Single nucleotide polymorphisms (SNPs) are the main cause for variations in the human genome. DNA lesions, such as cyclobutane pyrimidine dimers (CPDs), [6-4] pyrimidine-pyrimidinones, dewar pyrimidinones, and photo-hydrates, can subsequently lead to mutagenesis, carcinogenesis, and cell death. Much effort has focused on methods for detecting DNA, SNPs, or damaged nucleic acids. However, almost all of the proposed methods consist of multistep procedures, are limited to specific types of damage, some of these methods require expensive instruments, and some suffer from a high level of interferences. In this paper, we present a novel, simple, mix-and-read assay for the detection of nucleic acids that is general for all types of SNPs and nucleic acid damage. This method uses a chimeric RNA-DNA molecular beacon (chMB). The calibration curve of the chMB for detecting single base mismatch and ultraviolet (UV)-induced DNA damage shows good linearity (R~2 = 0.981 and 0.996, respectively) and limits of detection of 10.4 ± 2.2 and 8.64 ± 1.2 nM, respectively. The chimeric RNA-DNA MB proves to be a more sensitive and selective tool for the quantification of nucleic acids, DNA mismatches, and UV-induced DNA damage than DNA MBs.

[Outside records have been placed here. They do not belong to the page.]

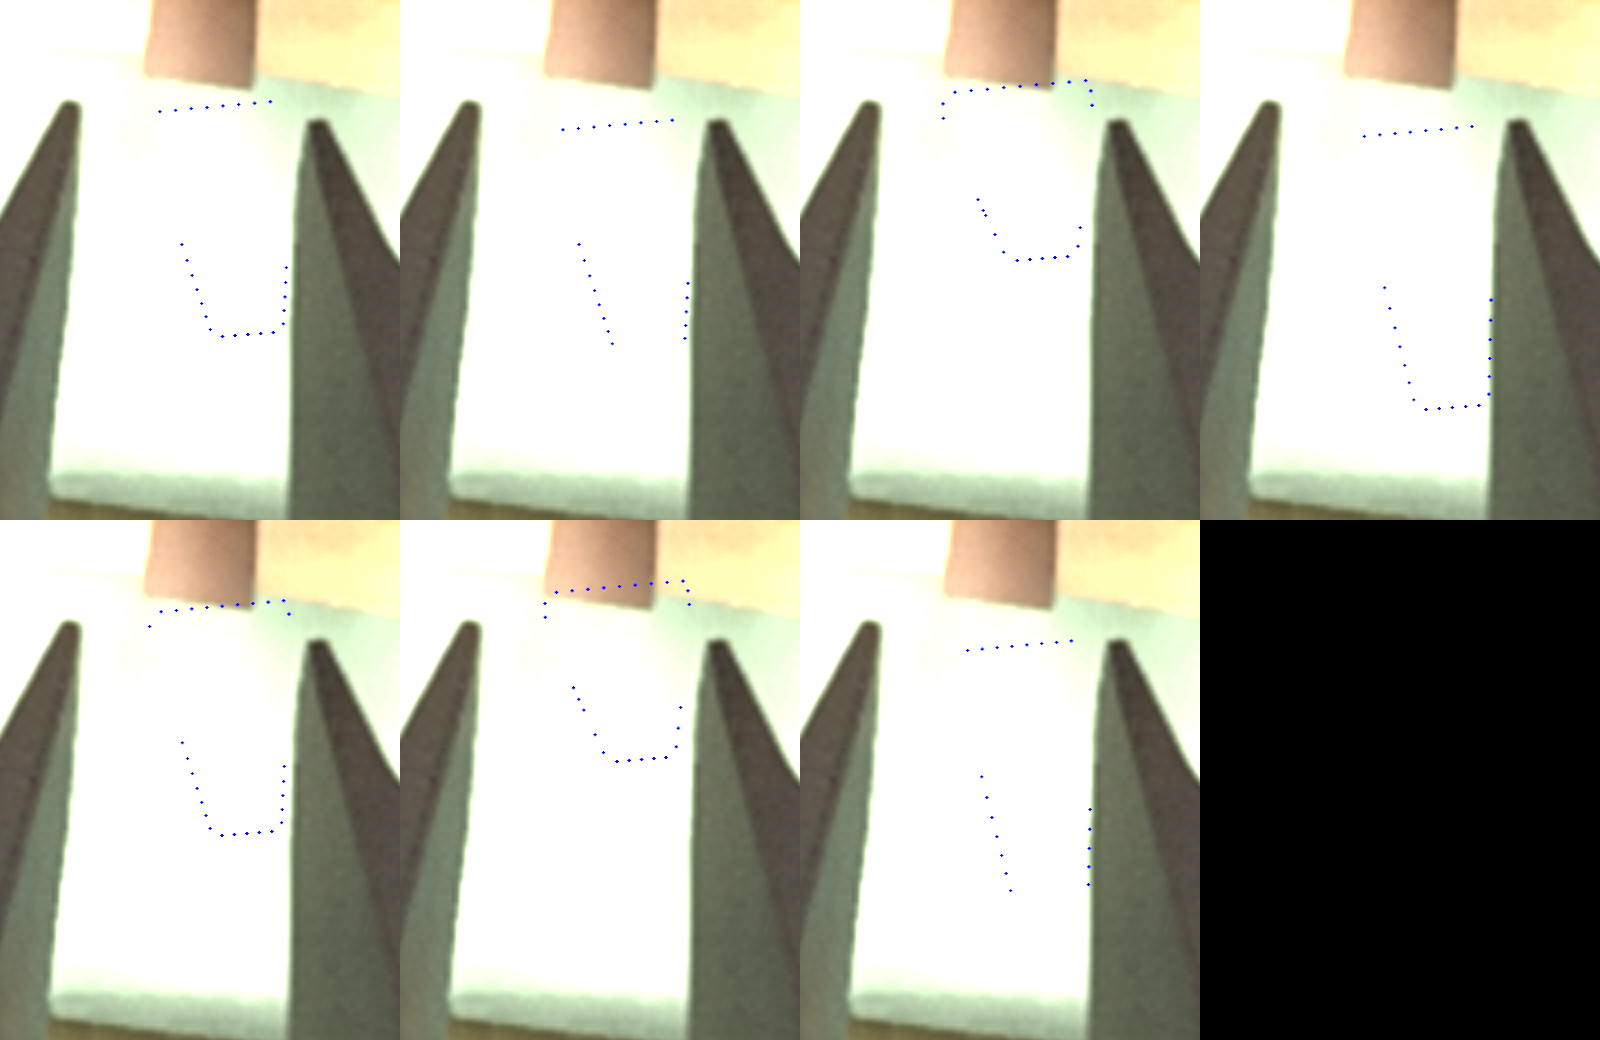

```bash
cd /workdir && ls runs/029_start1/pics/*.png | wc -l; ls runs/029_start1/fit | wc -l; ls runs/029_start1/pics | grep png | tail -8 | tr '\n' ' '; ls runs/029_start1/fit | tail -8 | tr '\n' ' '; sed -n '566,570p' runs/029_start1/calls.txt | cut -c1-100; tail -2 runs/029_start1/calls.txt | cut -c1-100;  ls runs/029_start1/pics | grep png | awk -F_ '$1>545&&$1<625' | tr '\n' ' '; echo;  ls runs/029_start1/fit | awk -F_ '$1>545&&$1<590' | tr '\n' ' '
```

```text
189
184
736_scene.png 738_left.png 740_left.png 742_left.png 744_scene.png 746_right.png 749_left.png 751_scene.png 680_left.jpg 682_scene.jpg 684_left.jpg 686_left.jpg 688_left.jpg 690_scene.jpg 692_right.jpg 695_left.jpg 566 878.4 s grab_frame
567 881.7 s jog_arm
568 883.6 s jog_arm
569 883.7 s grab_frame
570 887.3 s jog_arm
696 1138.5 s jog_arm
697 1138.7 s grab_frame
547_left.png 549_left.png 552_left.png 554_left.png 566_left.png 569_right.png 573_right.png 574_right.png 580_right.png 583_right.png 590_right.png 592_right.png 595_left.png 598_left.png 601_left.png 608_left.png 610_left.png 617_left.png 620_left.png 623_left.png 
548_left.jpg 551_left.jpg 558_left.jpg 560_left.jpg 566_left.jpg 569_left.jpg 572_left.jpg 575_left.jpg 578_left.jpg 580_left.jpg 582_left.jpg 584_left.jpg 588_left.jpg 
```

机译:单核苷酸多态性(SNP)是人类基因组变异的主要原因。 DNA损伤,例如环丁烷嘧啶二聚体(CPD),[6-4]嘧啶-嘧啶酮,杜瓦嘧啶酮和光合水合物,可随后导致诱变,致癌作用和细胞死亡。许多努力集中在检测DNA,SNP或受损核酸的方法上。但是,几乎所有提议的方法都由多步骤程序组成,仅限于特定类型的损坏,其中一些方法需要昂贵的仪器,而另一些方法则受到严重干扰。在本文中,我们提出了一种新颖,简单,混合阅读的检测核酸的检测方法,该检测方法适用于所有类型的SNP和核酸损伤。此方法使用嵌合RNA-DNA分子信标(chMB)。用于检测单碱基错配和紫外线(UV)诱导的DNA损伤的chMB的校准曲线显示出良好的线性(分别为R〜2 = 0.981和0.996),检出限分别为10.4±2.2和8.64±1.2 nM。与DNA MBs相比,嵌合RNA-DNA MB被证明是用于定量核酸,DNA错配和紫外线诱导的DNA损伤的更灵敏和更具选择性的工具。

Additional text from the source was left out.